Mass property valuation may be assessed using the available traditional valuation methods such as comparative methods, cost methods and interactive analysis method which may be exhaustive, time-consuming, inaccurate and characterized with data inconsistency [6] . As such, there is a growing need to develop alternative valuation approaches capable of estimating property values of large numbers in an economical way based on geographical information systems that are able to represent spatial urban dynamics and development [7] . However, these methods become effective and efficient when integrated into a Geographic Information System that automates data management of property sales transactions in the preparation of the mass valuation roll and hence full automation of mass property valuation [8] .

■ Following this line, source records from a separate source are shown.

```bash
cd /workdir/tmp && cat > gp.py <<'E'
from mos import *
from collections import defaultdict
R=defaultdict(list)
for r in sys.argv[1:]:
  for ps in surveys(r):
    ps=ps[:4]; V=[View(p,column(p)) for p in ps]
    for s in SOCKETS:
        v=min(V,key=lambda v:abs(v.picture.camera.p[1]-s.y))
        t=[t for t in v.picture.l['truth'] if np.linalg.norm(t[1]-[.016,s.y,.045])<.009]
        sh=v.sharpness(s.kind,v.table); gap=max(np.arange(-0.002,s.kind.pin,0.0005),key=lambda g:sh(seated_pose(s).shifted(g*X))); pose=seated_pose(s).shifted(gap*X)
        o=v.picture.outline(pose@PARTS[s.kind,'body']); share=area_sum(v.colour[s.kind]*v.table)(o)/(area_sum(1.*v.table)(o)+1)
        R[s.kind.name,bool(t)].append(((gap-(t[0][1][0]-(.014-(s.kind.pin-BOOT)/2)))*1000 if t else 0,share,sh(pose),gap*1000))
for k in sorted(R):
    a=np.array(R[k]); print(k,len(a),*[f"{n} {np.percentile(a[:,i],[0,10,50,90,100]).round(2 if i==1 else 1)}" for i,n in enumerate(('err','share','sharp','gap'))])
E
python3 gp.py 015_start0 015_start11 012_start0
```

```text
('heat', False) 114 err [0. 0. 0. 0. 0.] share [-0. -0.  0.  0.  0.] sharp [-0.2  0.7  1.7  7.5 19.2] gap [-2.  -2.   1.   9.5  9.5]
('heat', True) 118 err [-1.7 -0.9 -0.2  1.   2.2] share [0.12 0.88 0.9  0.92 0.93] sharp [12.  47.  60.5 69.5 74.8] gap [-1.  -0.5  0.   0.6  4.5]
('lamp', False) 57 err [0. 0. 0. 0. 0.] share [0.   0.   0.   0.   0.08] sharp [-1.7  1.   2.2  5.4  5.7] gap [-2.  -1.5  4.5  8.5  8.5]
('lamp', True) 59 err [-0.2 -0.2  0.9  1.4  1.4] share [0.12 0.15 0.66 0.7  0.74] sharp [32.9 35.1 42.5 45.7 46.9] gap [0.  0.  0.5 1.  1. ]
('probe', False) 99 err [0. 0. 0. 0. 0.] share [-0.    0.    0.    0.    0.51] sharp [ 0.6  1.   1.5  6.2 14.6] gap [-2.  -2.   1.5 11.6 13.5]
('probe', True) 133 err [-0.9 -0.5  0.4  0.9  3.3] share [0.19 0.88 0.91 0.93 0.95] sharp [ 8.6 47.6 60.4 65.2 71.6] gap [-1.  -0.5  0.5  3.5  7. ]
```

There is a need for a spatially enabled Integrated County Information System (ICIS) database for Nairobi City County into which all information about a property is collected from all sources and compiled into an up-to-date property mass valuation roll. All information about all ratable owner and property should be maintained in a reliable way by designing a mass valuation system in a holistic way. This system should also be the centralized, web-based, role-based multi-user system, where all users have their own login and roles to access various components of the web GIS system.

The development of the prototype for a GIS-based mass land valuation roll for Westlands Constituency was achieved by setting out a general objective that was to develop a Web-based GIS for mass land valuation for Westlands Constituency. The research was also guided by specific objectives that aimed;

・ To create a centralized spatial database for land parcels in Westlands constituency that identifies the ownership of each piece of real property.

・ To establish a web map for owner ratable properties in the mass valuation roll for Westlands constituency.

・ To establish an automated web-based GIS mass land valuation roll for property taxation purposes and revenues collection.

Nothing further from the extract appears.